This position from Nigel Short and Artur Yusupov in 1984 is an exception to the rule, since White's king is stuck in front of the pawn. White played 1. Rh3 (rook behind passed pawn), Black replied 1... Kf5 and a draw resulted a few moves later. The move 1. Rf7 by White leads to a win.

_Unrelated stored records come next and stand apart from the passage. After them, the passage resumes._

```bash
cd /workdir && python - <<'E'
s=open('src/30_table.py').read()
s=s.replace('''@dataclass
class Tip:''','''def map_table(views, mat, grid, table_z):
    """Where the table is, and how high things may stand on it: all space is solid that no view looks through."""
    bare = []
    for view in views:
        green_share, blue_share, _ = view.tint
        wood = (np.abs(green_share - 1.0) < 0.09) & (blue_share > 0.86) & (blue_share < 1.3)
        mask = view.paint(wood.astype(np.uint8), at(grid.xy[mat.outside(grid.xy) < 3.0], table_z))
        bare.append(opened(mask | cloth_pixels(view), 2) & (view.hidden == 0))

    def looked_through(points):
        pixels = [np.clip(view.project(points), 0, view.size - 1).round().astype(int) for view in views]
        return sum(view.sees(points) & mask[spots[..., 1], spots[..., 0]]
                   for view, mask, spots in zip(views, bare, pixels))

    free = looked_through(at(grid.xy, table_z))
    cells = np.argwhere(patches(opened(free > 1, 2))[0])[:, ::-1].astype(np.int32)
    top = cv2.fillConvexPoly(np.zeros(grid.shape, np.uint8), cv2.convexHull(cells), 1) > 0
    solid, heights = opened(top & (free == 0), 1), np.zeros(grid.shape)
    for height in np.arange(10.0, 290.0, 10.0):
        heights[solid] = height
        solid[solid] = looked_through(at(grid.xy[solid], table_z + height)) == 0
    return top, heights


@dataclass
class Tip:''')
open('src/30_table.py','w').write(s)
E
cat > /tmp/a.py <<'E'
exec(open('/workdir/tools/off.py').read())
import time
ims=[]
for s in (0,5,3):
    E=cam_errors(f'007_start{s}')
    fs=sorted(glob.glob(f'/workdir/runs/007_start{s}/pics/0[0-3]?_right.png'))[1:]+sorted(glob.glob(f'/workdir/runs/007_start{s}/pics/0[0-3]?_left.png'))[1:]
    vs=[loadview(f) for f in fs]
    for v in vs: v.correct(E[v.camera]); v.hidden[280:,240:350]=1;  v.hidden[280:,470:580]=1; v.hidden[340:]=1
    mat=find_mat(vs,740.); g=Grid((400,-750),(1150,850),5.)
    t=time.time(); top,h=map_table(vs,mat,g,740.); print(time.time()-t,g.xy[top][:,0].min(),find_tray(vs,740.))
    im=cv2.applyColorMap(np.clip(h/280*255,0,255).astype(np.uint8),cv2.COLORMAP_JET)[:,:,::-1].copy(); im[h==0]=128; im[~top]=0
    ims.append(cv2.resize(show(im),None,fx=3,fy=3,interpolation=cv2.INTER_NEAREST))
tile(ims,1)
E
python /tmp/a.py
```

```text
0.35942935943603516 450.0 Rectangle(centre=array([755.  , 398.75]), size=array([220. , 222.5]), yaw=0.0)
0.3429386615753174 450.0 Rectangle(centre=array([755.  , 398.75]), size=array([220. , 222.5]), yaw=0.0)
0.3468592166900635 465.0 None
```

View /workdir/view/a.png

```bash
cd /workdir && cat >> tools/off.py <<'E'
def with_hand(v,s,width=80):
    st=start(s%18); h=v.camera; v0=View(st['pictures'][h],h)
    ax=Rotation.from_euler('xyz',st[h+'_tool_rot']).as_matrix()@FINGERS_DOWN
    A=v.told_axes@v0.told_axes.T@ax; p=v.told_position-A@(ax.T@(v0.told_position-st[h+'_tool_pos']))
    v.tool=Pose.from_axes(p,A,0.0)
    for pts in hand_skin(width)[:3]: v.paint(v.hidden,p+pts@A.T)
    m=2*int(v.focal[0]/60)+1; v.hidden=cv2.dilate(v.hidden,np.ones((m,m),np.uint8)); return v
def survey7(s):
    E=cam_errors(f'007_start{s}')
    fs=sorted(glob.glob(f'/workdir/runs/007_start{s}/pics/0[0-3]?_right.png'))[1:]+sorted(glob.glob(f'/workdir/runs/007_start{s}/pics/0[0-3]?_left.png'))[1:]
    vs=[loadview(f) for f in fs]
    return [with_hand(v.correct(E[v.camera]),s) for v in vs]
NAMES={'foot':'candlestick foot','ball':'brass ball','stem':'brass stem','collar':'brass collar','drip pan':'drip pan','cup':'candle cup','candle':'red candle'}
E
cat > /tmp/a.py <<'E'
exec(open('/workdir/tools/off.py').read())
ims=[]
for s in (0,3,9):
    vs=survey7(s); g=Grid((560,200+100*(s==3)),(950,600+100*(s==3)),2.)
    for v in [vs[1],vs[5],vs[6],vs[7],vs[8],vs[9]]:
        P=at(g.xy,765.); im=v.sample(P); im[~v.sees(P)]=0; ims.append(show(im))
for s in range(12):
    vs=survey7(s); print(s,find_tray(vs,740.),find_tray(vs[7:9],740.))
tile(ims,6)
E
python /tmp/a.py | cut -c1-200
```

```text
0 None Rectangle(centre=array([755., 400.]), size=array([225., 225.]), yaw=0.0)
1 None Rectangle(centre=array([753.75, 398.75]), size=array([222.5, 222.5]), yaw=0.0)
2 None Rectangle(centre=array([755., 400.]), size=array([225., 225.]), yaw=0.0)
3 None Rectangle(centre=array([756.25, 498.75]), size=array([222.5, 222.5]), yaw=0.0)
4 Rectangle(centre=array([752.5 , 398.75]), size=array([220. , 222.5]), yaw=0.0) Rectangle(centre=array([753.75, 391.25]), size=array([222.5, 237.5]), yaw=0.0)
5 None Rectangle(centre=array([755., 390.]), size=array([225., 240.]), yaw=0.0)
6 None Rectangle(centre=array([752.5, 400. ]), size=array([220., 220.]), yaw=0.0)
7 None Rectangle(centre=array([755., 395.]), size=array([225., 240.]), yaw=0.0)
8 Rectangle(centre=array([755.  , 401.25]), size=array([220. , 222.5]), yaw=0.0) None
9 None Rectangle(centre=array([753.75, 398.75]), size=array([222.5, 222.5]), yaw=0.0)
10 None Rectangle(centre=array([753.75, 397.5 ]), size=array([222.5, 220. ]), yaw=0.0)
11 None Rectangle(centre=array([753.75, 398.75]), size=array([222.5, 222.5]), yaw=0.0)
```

===Kharlov vs. Morozevich===

The position from a 1995 game between Andrei Kharlov and Alexander Morozevich is one in which the Tarrasch rule does not apply (for Black). The move 1...Rb7 would be in accordance with the Tarrasch rule, but 1... Re5 is the correct method because White's king is cut off from the pawn, White will have to spend a lot of time activating his rook, and by that time the black king will be able to get over to the queenside. The rule still applies for White, however, and the game continued:

2. Rd4 Kf6 3. Rd8 Ke7 4. Rb8 Kd7 5. Rb7+ Kc6 6. Rxf7 b4 7. Rf6+ Kb5 8. Rxg6 b3 9. Rg8 Re6 10. Rb8+ Rb6 11. Rd8 b2 12. Rd1 Rc6 0–1
After 13.Kg2 Rc1 14.Rd8 b1=Q 15.Rb8+ Kc6 16.Rxb1 Rxb1 Black's king is close enough to the kingside pawns to stop them.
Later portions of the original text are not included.